Get The Cool Shoe Shine

Yesterday at work, I was eagerly waiting for it to be lunch time so that I could take a break from powerpointing to go indulge in some delicious fried yams and the best shito sauce in town with an included bonus of green onions. So about three steps down the street, my nice tan and black flip flops broke! So I stood for awhile with my broken shoe, trying to figure out what I was going to do and how I was going to get home with one shoe, as people passed and offered their dismay at the situation, as all Ghanaians do at any instance of an unfortunate event. “Sorry, Sorry. Are you fine?” I hobbled down the rest of the road until I got to my yam woman and I showed her my broken shoe. “Oh Sorry, Sorry.” She said I needed to wait for a drummer shoe shine boy, you know, the one that hits the box at his side while he walks down the road. I thought, well I’ll be darned, so THAT’S what that guy does. 50 pesewas of fried yam pulled out of a silver bowl filled with boiling oil suspended over a small fire on the ground later, and lo and behold! The sound of the steady beat of a stick against a box was off in the distance. We called him over and he sat right down on a rock, took my shoe, opened his box and began threading the thong right back inside of the sandal.

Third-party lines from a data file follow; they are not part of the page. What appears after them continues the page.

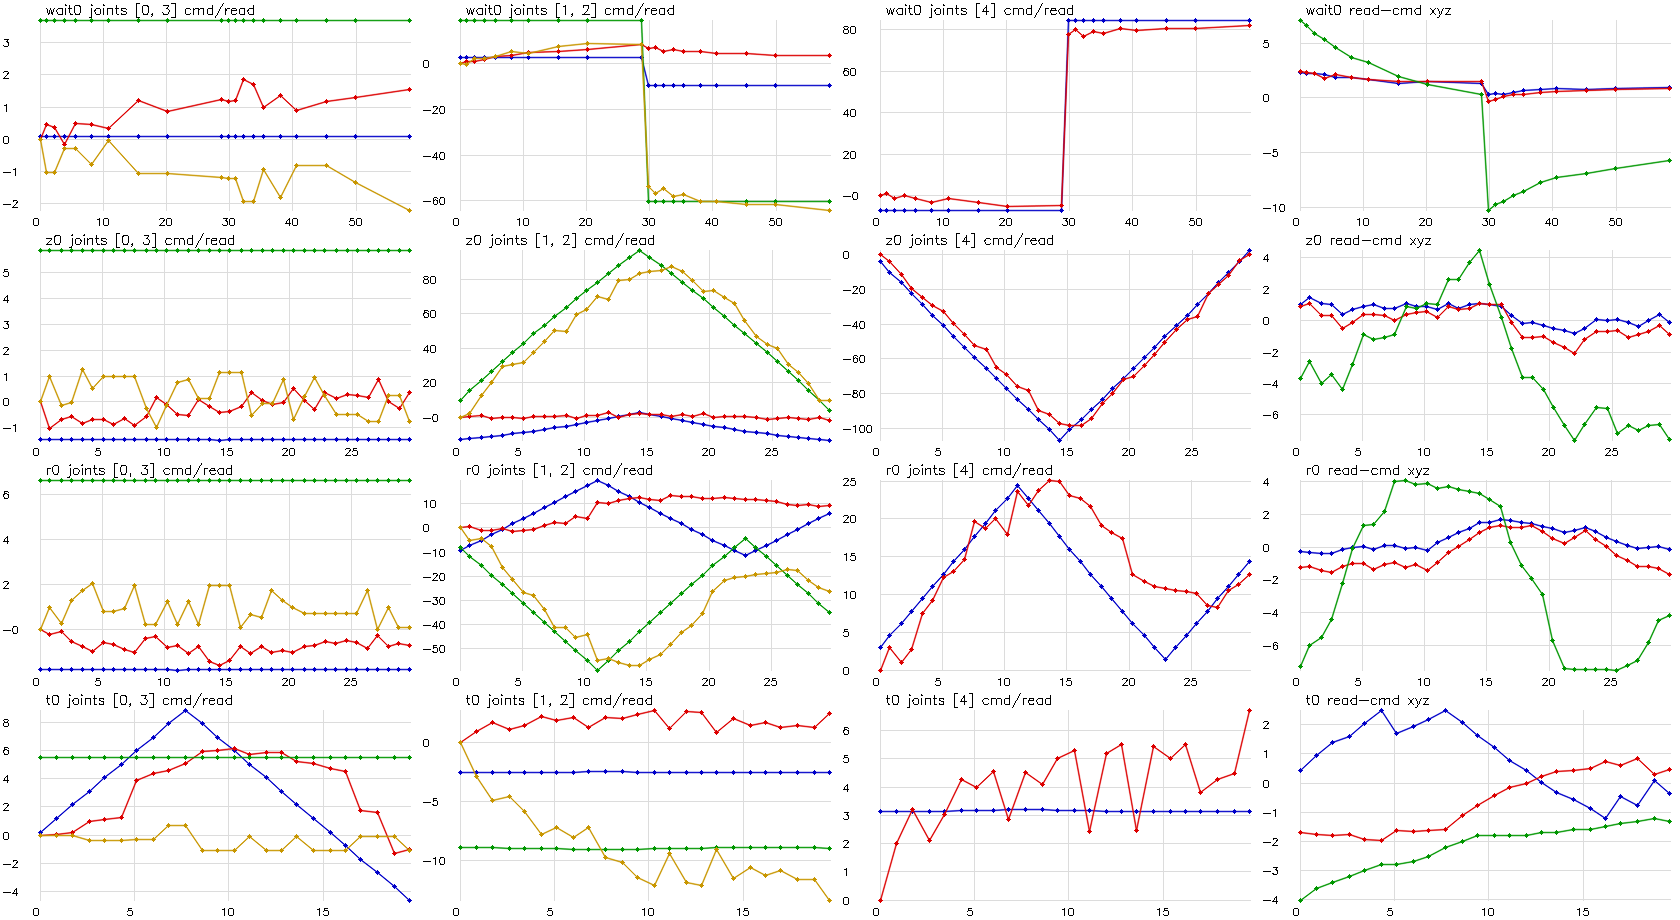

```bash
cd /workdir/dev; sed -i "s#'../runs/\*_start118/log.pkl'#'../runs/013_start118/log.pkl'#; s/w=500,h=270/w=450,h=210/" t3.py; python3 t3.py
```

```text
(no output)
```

Even better than before, my newly mended sandal cost me 20 pesewas, though I only had 10 in my hand. My yam woman wanted to pay for it, she said “This is Ghana. Relax.” She paid for it and refused to take my 10 pesewas. Just like that. My shoe is fixed, no big deal, and just in time for an unexpectedly busy day.

There are so many new things here that it’s hard to decipher all of them. Everyday I see something new hidden somewhere down my own street. Just today, I discovered the lady selling red red right across the road. There are so many things crammed in so little space.

My internship is going well. I have officially begun teaching the classes that I have been dreading and struggling with. It’s a lot better than I thought it was going to be. The students are warm and welcoming and the fact that they are at SISS to begin with proves that they are willing and eager to learn. Sister Krysta is what they call me. The African mediator is what really really helps the whole situation. After I give my little schpeel about whatever it is, yesterday being personal hygiene, Naa jumps in and almost translates it for them, into an African framework. Which I am so so so very grateful about. I was so afraid of teaching something that was relevant to me to my life in the United States, but not so much to life in Africa. I came here to learn about life in Africa, not to impose my own norms on them. Which is why I was so bent out of shape about the whole project. So good old Naa went through it and I learned a wealth of information about African hygiene techniques, like the chewing sticks (an alternative to our toothbrushes) and lime wash.
It’s hard to be doing what I really want to be doing here. I can’t decide how cold of a person that makes me. There’s a certain degree of detachment you need to have to be an anthropologist. And I can’t decide if it’s a good thing or how selfish it really is. I knew all along that I wanted to be here and for selfish reasons, really, for my own curiosity. People have posed arguments of relative selfishness, which I think make the most sense to me. Rumble, Jumble, Mummmbleeee.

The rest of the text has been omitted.